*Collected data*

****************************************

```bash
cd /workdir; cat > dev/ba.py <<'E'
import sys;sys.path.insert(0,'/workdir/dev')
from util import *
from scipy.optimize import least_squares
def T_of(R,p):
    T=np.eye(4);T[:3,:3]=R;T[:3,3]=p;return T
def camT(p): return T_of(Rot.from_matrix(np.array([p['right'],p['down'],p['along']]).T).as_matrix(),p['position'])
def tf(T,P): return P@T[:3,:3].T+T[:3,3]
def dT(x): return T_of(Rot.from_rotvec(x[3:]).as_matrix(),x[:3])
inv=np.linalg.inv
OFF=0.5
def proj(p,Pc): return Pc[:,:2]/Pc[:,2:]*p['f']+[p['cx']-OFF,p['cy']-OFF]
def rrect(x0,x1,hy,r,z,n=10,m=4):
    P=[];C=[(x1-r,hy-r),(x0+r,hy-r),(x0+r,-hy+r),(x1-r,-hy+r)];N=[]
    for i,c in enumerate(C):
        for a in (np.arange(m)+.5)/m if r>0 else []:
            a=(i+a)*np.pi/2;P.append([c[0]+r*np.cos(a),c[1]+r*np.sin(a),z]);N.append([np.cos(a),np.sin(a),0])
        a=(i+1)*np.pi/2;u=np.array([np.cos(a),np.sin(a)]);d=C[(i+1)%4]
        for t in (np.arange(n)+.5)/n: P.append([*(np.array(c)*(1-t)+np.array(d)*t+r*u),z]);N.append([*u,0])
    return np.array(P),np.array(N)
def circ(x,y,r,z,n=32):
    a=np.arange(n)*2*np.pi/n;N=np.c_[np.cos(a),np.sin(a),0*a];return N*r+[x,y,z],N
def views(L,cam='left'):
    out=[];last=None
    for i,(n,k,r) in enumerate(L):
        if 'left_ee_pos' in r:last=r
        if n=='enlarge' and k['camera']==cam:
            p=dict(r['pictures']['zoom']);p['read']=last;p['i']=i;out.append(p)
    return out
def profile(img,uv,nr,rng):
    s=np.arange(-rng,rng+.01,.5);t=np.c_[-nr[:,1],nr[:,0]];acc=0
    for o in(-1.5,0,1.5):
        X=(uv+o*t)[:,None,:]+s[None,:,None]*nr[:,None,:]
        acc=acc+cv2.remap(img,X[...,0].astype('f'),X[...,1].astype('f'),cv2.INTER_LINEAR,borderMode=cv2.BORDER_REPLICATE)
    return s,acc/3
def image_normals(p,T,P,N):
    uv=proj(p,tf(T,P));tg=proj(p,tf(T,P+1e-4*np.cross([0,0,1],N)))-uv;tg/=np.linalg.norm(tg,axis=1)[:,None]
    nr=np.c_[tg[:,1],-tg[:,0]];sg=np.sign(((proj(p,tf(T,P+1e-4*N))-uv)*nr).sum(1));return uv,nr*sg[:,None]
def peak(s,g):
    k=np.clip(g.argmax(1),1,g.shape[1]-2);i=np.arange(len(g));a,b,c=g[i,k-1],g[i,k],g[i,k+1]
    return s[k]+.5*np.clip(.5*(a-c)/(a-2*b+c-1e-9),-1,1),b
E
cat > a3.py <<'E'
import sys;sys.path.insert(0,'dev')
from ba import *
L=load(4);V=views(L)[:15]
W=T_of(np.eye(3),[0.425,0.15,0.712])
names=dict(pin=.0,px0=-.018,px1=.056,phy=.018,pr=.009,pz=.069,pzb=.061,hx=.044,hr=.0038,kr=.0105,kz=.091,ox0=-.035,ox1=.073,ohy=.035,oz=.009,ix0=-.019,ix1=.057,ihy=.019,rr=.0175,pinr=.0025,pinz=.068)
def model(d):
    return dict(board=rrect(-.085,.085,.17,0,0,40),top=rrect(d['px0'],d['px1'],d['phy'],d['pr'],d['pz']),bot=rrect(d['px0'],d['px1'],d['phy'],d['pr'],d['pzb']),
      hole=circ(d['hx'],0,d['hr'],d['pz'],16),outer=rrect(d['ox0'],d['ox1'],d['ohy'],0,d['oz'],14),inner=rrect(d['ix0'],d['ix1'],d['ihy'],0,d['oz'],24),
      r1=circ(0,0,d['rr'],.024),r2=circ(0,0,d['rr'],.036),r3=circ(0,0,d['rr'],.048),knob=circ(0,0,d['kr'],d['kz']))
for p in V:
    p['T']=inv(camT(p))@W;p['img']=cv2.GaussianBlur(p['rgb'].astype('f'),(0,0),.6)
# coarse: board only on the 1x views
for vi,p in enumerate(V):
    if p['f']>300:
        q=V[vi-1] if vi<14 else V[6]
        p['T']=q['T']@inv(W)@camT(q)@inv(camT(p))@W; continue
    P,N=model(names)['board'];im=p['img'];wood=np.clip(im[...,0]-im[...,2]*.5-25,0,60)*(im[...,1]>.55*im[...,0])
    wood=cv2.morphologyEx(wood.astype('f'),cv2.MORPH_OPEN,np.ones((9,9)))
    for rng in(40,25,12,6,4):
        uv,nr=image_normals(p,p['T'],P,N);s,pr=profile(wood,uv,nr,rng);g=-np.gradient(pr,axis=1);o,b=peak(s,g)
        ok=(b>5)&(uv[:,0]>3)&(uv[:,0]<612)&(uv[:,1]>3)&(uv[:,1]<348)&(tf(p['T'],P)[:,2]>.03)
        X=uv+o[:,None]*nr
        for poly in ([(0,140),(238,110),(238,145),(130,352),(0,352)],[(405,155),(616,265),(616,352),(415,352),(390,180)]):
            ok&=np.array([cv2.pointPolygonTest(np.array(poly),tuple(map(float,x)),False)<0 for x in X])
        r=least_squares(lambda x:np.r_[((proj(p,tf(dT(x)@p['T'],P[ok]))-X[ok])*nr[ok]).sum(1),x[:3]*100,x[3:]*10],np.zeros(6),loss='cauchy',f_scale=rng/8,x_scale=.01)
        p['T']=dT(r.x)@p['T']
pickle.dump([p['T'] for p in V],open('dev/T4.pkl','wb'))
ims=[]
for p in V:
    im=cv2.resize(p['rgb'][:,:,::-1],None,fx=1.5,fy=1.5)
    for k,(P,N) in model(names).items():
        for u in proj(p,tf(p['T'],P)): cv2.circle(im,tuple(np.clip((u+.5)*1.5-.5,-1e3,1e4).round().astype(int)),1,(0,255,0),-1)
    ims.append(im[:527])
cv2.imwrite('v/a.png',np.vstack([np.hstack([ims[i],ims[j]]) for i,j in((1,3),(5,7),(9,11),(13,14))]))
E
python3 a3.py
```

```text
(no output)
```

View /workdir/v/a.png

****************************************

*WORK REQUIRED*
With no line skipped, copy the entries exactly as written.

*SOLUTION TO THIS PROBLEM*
```bash
cd /workdir; cat > dev/ba.py <<'E'
import sys;sys.path.insert(0,'/workdir/dev')
from util import *
from scipy.optimize import least_squares
def T_of(R,p):
    T=np.eye(4);T[:3,:3]=R;T[:3,3]=p;return T
def camT(p): return T_of(Rot.from_matrix(np.array([p['right'],p['down'],p['along']]).T).as_matrix(),p['position'])
def tf(T,P): return P@T[:3,:3].T+T[:3,3]
def dT(x): return T_of(Rot.from_rotvec(x[3:]).as_matrix(),x[:3])
inv=np.linalg.inv
OFF=0.5
def proj(p,Pc): return Pc[:,:2]/Pc[:,2:]*p['f']+[p['cx']-OFF,p['cy']-OFF]
def rrect(x0,x1,hy,r,z,n=10,m=4):
    P=[];C=[(x1-r,hy-r),(x0+r,hy-r),(x0+r,-hy+r),(x1-r,-hy+r)];N=[]
    for i,c in enumerate(C):
        for a in (np.arange(m)+.5)/m if r>0 else []:
            a=(i+a)*np.pi/2;P.append([c[0]+r*np.cos(a),c[1]+r*np.sin(a),z]);N.append([np.cos(a),np.sin(a),0])
        a=(i+1)*np.pi/2;u=np.array([np.cos(a),np.sin(a)]);d=C[(i+1)%4]
        for t in (np.arange(n)+.5)/n: P.append([*(np.array(c)*(1-t)+np.array(d)*t+r*u),z]);N.append([*u,0])
    return np.array(P),np.array(N)
def circ(x,y,r,z,n=32):
    a=np.arange(n)*2*np.pi/n;N=np.c_[np.cos(a),np.sin(a),0*a];return N*r+[x,y,z],N
def views(L,cam='left'):
    out=[];last=None
    for i,(n,k,r) in enumerate(L):
        if 'left_ee_pos' in r:last=r
        if n=='enlarge' and k['camera']==cam:
            p=dict(r['pictures']['zoom']);p['read']=last;p['i']=i;out.append(p)
    return out
def profile(img,uv,nr,rng):
    s=np.arange(-rng,rng+.01,.5);t=np.c_[-nr[:,1],nr[:,0]];acc=0
    for o in(-1.5,0,1.5):
        X=(uv+o*t)[:,None,:]+s[None,:,None]*nr[:,None,:]
        acc=acc+cv2.remap(img,X[...,0].astype('f'),X[...,1].astype('f'),cv2.INTER_LINEAR,borderMode=cv2.BORDER_REPLICATE)
    return s,acc/3
def image_normals(p,T,P,N):
    uv=proj(p,tf(T,P));tg=proj(p,tf(T,P+1e-4*np.cross([0,0,1],N)))-uv;tg/=np.linalg.norm(tg,axis=1)[:,None]
    nr=np.c_[tg[:,1],-tg[:,0]];sg=np.sign(((proj(p,tf(T,P+1e-4*N))-uv)*nr).sum(1));return uv,nr*sg[:,None]
def peak(s,g):
    k=np.clip(g.argmax(1),1,g.shape[1]-2);i=np.arange(len(g));a,b,c=g[i,k-1],g[i,k],g[i,k+1]
    return s[k]+.5*np.clip(.5*(a-c)/(a-2*b+c-1e-9),-1,1),b
E
cat > a3.py <<'E'
import sys;sys.path.insert(0,'dev')
from ba import *
L=load(4);V=views(L)[:15]
W=T_of(np.eye(3),[0.425,0.15,0.712])
names=dict(pin=.0,px0=-.018,px1=.056,phy=.018,pr=.009,pz=.069,pzb=.061,hx=.044,hr=.0038,kr=.0105,kz=.091,ox0=-.035,ox1=.073,ohy=.035,oz=.009,ix0=-.019,ix1=.057,ihy=.019,rr=.0175,pinr=.0025,pinz=.068)
def model(d):
    return dict(board=rrect(-.085,.085,.17,0,0,40),top=rrect(d['px0'],d['px1'],d['phy'],d['pr'],d['pz']),bot=rrect(d['px0'],d['px1'],d['phy'],d['pr'],d['pzb']),
      hole=circ(d['hx'],0,d['hr'],d['pz'],16),outer=rrect(d['ox0'],d['ox1'],d['ohy'],0,d['oz'],14),inner=rrect(d['ix0'],d['ix1'],d['ihy'],0,d['oz'],24),
      r1=circ(0,0,d['rr'],.024),r2=circ(0,0,d['rr'],.036),r3=circ(0,0,d['rr'],.048),knob=circ(0,0,d['kr'],d['kz']))
for p in V:
    p['T']=inv(camT(p))@W;p['img']=cv2.GaussianBlur(p['rgb'].astype('f'),(0,0),.6)
# coarse: board only on the 1x views
for vi,p in enumerate(V):
    if p['f']>300:
        q=V[vi-1] if vi<14 else V[6]
        p['T']=q['T']@inv(W)@camT(q)@inv(camT(p))@W; continue
    P,N=model(names)['board'];im=p['img'];wood=np.clip(im[...,0]-im[...,2]*.5-25,0,60)*(im[...,1]>.55*im[...,0])
    wood=cv2.morphologyEx(wood.astype('f'),cv2.MORPH_OPEN,np.ones((9,9)))
    for rng in(40,25,12,6,4):
        uv,nr=image_normals(p,p['T'],P,N);s,pr=profile(wood,uv,nr,rng);g=-np.gradient(pr,axis=1);o,b=peak(s,g)
        ok=(b>5)&(uv[:,0]>3)&(uv[:,0]<612)&(uv[:,1]>3)&(uv[:,1]<348)&(tf(p['T'],P)[:,2]>.03)
        X=uv+o[:,None]*nr
        for poly in ([(0,140),(238,110),(238,145),(130,352),(0,352)],[(405,155),(616,265),(616,352),(415,352),(390,180)]):
            ok&=np.array([cv2.pointPolygonTest(np.array(poly),tuple(map(float,x)),False)<0 for x in X])
        r=least_squares(lambda x:np.r_[((proj(p,tf(dT(x)@p['T'],P[ok]))-X[ok])*nr[ok]).sum(1),x[:3]*100,x[3:]*10],np.zeros(6),loss='cauchy',f_scale=rng/8,x_scale=.01)
        p['T']=dT(r.x)@p['T']
pickle.dump([p['T'] for p in V],open('dev/T4.pkl','wb'))
ims=[]
for p in V:
    im=cv2.resize(p['rgb'][:,:,::-1],None,fx=1.5,fy=1.5)
    for k,(P,N) in model(names).items():
        for u in proj(p,tf(p['T'],P)): cv2.circle(im,tuple(np.clip((u+.5)*1.5-.5,-1e3,1e4).round().astype(int)),1,(0,255,0),-1)
    ims.append(im[:527])
cv2.imwrite('v/a.png',np.vstack([np.hstack([ims[i],ims[j]]) for i,j in((1,3),(5,7),(9,11),(13,14))]))
E
python3 a3.py
```

```text
(no output)
```

View /workdir/v/a.png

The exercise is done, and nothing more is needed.